Mas americanista imposible: La petición de Carlos Reinoso sobre el Estadio Azteca
Pocos con el amor por el América como el Maestro, Carlos Reinoso
América es un equipo que genera muchos sentimientos, principalmente en los mexicanos porque es el país donde juega; pero, el club trasciende fronteras y es capaz de hacer que cualquier extranjero haga de las Águilas, el amor de su vida y para muestra, un tal Carlos Reinoso.
Posiblemente la máxima figura del americanismo y con un amor por el club como pocos.
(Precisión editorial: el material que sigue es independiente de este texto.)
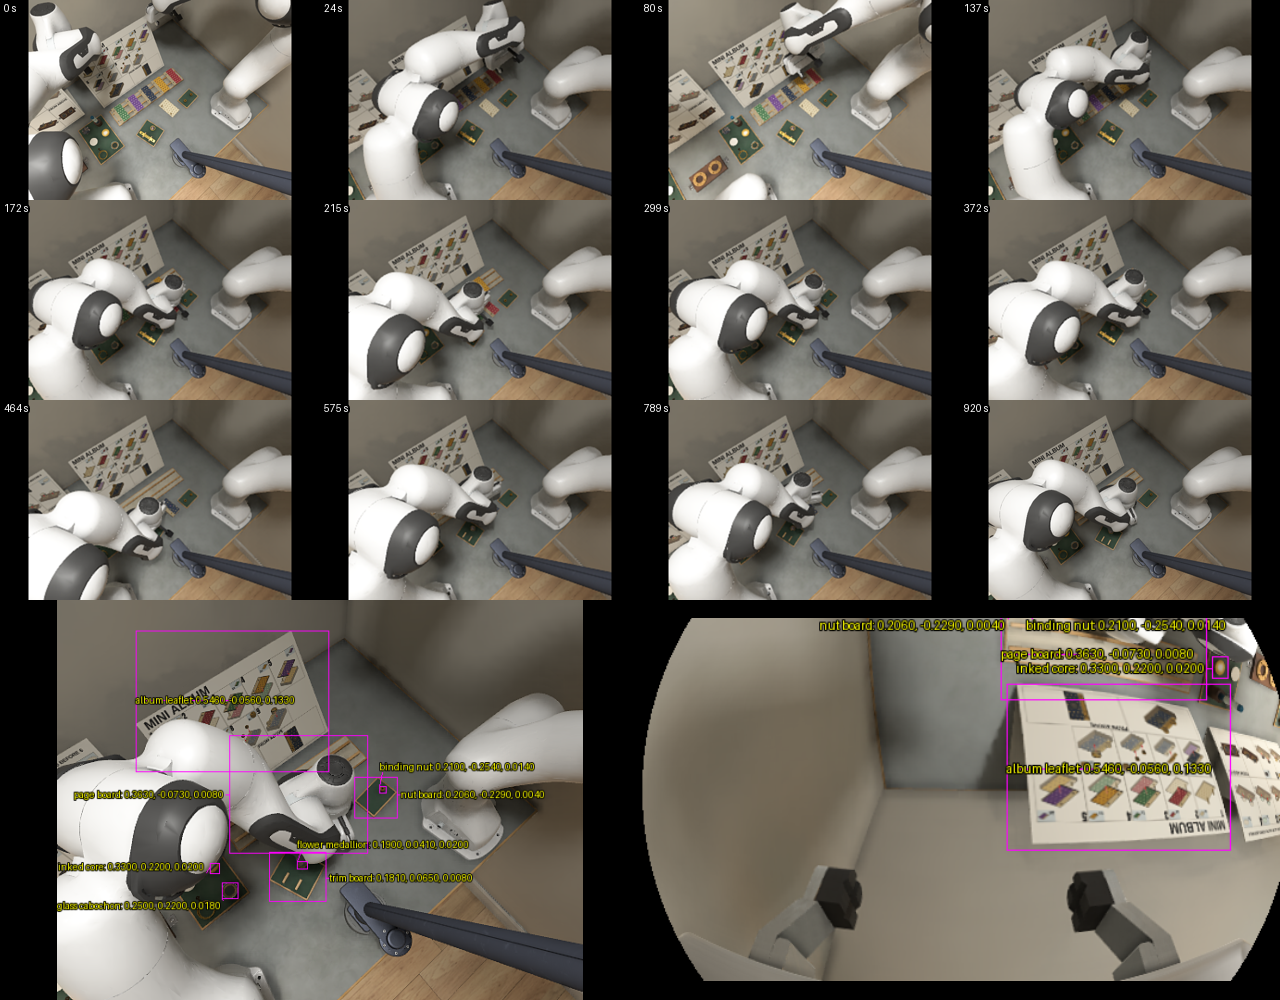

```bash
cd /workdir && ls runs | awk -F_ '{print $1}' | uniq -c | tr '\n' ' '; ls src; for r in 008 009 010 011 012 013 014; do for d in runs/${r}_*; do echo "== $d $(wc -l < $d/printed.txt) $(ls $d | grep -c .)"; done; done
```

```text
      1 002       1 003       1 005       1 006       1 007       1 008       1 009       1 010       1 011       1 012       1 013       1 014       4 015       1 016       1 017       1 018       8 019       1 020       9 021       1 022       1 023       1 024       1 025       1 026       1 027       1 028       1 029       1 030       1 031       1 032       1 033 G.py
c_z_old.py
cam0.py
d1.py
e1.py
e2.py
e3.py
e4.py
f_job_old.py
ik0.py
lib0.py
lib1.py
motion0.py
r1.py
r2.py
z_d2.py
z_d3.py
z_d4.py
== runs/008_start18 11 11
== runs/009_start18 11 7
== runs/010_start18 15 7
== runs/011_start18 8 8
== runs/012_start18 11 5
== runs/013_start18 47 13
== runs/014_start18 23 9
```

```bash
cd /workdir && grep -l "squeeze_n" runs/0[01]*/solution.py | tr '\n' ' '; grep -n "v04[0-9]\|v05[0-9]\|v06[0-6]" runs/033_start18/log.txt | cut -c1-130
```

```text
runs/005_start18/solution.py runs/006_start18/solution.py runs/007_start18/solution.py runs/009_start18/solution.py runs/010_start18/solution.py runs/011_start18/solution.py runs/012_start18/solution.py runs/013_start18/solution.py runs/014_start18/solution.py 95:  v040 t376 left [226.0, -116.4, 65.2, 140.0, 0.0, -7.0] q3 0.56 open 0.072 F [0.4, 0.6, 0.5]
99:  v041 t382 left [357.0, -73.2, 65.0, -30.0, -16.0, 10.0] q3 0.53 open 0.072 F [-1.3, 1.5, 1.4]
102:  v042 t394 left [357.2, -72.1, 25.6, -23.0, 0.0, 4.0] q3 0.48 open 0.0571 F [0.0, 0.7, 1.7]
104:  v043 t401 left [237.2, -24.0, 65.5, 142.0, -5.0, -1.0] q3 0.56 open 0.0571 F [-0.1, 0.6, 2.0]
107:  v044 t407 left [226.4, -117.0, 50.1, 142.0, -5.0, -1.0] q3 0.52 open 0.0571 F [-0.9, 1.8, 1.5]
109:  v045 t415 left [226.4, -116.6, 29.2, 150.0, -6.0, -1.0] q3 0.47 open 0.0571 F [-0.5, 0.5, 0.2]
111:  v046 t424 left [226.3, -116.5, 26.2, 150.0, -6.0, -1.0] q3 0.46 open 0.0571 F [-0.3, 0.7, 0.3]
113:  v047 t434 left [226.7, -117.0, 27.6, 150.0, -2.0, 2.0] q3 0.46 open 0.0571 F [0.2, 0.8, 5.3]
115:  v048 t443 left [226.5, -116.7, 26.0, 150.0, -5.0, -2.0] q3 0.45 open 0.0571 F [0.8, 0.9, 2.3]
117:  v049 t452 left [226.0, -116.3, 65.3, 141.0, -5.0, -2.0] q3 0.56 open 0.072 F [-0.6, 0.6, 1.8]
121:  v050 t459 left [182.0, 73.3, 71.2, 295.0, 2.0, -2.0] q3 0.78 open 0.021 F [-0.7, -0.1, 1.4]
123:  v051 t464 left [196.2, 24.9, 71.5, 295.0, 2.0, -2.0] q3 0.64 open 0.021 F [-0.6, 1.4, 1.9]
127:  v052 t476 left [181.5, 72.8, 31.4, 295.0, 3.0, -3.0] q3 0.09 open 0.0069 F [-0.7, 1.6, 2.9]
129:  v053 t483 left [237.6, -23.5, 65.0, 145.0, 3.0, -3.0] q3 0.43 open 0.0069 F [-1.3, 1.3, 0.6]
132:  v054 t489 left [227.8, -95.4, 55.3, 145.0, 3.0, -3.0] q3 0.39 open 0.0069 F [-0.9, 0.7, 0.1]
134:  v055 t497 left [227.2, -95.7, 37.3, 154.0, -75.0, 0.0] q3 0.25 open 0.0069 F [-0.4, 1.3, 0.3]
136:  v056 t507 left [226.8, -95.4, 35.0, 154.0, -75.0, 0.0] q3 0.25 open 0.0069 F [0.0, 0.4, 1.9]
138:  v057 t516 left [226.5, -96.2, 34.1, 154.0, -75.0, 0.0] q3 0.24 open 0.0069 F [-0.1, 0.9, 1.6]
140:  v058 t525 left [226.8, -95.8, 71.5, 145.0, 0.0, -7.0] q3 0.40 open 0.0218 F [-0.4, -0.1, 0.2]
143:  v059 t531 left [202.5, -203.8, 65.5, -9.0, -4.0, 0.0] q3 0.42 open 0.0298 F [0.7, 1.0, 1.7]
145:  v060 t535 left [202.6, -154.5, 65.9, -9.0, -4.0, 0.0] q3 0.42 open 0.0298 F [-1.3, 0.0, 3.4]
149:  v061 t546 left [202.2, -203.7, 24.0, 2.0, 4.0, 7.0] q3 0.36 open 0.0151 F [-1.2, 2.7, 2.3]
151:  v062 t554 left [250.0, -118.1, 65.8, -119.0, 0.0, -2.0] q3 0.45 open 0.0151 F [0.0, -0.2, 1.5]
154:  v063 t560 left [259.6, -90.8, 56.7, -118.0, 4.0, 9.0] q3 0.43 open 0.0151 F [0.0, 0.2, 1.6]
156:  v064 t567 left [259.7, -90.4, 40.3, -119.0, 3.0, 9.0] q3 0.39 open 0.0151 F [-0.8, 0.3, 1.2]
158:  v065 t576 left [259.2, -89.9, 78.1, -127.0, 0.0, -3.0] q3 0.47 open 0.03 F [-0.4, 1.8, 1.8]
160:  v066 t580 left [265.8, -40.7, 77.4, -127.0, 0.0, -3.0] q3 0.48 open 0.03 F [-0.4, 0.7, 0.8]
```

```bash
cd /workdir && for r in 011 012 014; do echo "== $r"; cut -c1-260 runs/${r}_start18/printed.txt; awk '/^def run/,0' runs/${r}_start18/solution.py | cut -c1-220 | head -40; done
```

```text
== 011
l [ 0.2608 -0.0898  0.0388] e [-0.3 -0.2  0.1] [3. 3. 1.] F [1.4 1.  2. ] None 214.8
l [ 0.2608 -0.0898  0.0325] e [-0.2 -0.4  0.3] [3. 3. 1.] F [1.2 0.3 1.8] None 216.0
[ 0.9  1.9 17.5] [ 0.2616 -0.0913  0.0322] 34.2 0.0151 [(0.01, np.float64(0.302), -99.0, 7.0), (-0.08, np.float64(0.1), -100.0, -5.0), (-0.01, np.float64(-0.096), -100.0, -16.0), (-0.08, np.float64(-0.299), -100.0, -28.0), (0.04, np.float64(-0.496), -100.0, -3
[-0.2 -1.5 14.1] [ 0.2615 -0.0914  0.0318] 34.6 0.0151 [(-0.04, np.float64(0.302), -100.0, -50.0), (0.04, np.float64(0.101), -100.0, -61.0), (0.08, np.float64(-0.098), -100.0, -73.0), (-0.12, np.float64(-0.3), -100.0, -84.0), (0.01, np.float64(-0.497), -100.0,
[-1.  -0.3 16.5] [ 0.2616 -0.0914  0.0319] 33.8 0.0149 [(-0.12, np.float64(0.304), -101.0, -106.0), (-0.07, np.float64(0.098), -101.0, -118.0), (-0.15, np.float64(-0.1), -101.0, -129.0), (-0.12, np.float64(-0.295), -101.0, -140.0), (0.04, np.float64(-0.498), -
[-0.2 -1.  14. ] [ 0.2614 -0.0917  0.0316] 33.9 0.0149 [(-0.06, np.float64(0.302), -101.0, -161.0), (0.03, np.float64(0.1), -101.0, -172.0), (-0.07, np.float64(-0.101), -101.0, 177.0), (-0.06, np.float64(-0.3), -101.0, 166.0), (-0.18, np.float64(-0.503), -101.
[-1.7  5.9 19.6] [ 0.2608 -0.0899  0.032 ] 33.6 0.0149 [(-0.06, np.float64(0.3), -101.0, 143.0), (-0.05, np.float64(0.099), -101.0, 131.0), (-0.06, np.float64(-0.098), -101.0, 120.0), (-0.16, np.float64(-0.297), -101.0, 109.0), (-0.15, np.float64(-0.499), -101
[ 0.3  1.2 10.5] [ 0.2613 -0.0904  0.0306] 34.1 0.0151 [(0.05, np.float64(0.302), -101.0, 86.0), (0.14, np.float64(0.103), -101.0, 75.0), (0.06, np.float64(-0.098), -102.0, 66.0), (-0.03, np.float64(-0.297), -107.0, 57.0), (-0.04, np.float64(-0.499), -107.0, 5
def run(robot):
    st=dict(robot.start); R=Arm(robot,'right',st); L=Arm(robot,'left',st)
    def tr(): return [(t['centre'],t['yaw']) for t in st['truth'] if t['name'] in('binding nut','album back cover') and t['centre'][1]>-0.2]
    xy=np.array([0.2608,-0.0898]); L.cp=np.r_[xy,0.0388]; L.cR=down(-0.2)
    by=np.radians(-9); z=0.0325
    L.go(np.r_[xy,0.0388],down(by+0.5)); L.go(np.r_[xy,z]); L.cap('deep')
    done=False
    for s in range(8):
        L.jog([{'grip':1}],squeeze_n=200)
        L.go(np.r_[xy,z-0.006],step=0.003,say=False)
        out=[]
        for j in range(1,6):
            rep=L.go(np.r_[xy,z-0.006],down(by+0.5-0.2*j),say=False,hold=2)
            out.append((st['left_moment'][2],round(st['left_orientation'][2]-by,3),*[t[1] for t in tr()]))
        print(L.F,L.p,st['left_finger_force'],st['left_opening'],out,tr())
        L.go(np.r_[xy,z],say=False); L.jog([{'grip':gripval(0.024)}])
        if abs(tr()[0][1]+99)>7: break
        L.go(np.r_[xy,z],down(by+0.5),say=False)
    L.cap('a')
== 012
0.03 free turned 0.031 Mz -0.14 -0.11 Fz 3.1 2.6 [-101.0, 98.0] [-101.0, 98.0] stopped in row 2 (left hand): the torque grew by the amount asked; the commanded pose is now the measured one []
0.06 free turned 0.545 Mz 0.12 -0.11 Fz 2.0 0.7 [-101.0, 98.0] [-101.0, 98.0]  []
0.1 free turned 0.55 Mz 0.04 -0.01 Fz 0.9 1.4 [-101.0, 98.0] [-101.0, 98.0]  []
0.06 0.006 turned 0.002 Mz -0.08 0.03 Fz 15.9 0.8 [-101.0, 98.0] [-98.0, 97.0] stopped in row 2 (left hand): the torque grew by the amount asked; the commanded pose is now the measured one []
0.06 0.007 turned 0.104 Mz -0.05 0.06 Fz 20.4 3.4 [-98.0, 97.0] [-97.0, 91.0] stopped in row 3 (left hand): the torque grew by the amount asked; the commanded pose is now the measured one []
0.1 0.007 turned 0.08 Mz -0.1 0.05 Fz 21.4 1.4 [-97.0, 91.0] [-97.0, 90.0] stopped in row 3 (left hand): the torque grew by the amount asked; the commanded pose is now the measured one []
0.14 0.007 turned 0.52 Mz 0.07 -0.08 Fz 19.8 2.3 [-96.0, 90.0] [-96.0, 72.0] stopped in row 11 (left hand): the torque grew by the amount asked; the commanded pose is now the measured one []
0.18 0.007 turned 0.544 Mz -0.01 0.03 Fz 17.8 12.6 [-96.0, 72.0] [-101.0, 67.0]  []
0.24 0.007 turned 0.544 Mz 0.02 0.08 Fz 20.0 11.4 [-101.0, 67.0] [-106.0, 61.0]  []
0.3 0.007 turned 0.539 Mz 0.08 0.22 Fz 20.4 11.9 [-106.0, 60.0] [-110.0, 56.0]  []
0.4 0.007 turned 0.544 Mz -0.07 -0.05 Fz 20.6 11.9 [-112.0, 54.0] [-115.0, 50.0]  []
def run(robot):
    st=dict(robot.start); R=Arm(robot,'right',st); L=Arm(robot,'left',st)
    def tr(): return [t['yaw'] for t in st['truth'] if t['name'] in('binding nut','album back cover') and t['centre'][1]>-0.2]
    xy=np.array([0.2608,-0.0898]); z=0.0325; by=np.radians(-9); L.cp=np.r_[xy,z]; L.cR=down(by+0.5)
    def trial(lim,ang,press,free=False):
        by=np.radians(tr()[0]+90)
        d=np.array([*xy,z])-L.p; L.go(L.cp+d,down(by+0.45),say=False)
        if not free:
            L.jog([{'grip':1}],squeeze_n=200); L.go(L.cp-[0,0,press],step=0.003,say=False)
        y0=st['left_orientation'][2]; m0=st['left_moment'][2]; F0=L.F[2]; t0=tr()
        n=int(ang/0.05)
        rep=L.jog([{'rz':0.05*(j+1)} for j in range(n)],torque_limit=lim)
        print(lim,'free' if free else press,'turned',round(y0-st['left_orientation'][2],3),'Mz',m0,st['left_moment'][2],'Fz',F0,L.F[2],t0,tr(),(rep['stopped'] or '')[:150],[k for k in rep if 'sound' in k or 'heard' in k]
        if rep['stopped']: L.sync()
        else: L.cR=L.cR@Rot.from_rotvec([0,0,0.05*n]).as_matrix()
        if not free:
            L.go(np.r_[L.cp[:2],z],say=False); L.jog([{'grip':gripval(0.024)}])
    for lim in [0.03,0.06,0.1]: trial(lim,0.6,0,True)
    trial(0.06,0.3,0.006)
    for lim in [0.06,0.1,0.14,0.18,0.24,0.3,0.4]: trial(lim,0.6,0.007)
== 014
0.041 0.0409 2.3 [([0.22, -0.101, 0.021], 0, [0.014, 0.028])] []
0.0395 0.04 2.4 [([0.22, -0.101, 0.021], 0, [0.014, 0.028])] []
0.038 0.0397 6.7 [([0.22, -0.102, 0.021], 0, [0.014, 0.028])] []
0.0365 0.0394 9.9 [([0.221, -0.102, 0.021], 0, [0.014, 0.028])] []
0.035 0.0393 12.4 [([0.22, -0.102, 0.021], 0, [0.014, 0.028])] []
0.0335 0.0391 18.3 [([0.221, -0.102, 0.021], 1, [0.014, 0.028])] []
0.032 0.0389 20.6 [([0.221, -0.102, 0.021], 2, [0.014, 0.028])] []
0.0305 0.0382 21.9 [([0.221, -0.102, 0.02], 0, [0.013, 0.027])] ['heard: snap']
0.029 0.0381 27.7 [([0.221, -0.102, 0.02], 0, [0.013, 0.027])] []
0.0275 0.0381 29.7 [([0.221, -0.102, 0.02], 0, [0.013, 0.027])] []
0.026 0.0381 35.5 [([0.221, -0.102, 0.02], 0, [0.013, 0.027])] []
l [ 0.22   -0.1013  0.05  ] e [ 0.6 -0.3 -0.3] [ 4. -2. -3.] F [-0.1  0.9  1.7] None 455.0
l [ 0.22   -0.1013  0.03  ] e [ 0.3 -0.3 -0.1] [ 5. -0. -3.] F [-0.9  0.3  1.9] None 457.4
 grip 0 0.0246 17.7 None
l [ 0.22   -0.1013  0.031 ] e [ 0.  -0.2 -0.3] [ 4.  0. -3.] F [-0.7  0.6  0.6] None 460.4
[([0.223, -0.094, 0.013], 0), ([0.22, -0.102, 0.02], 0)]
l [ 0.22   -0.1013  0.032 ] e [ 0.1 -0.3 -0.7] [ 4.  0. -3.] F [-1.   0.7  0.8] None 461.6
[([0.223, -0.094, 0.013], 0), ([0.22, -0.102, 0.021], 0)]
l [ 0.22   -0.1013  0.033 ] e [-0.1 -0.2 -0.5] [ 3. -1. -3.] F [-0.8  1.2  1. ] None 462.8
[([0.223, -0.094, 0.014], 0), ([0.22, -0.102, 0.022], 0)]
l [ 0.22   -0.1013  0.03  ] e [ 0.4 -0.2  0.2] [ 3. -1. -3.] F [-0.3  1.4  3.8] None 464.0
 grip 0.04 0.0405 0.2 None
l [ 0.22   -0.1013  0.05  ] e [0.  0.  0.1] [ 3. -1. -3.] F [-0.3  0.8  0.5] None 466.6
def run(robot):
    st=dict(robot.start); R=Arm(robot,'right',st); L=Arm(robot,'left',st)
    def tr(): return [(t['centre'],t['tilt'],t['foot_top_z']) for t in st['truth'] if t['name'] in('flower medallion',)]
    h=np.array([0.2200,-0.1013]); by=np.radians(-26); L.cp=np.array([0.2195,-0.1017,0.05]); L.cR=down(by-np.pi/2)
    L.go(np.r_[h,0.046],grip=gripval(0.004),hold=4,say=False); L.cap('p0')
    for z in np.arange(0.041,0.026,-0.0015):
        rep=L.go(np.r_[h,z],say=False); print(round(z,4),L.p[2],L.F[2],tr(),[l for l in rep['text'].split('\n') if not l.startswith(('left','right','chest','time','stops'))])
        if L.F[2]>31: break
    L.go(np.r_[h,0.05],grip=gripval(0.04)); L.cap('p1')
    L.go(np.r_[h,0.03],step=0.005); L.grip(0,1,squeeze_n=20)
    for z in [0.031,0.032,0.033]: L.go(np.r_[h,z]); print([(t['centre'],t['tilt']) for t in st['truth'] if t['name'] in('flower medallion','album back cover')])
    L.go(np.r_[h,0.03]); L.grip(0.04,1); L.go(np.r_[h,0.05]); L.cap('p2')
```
Actualmente se sienta en la mesa de análisis de TUDN y le ha tocado vibrar con una época llena de éxitos con André Jardine.
El “Maestro” como se le conoce, lanzó una petición a las autoridades del equipo y hasta a su familia, porque quiere que cuando llegue el momento de su fallecimiento, sus cenizas sean esparcidas en el Estadio Azteca, como una muestra eterna del profundo amor que siente por el América.
Reinoso y el Azteca: Un Amor Eterno que Trasciende la Vida
El Estadio Azteca, ese coloso de concreto que ha sido testigo de innumerables glorias americanistas, será el destino final de un ídolo eterno. Carlos Reinoso, el "Maestro", ha expresado su deseo de que sus cenizas sean esparcidas en el césped sagrado del Coloso de Santa Úrsula. Un gesto de amor incondicional, una muestra de devoción que trasciende la vida misma. Reinoso, más que un jugador, un técnico, un americanista, es la esencia misma del americanismo.
El Maestro: Un Legado Inigualable
Carlos Reinoso no es solo un nombre en la historia del América, es una leyenda. Su talento, su visión de juego y su liderazgo lo convirtieron en uno de los mejores jugadores de la historia del club.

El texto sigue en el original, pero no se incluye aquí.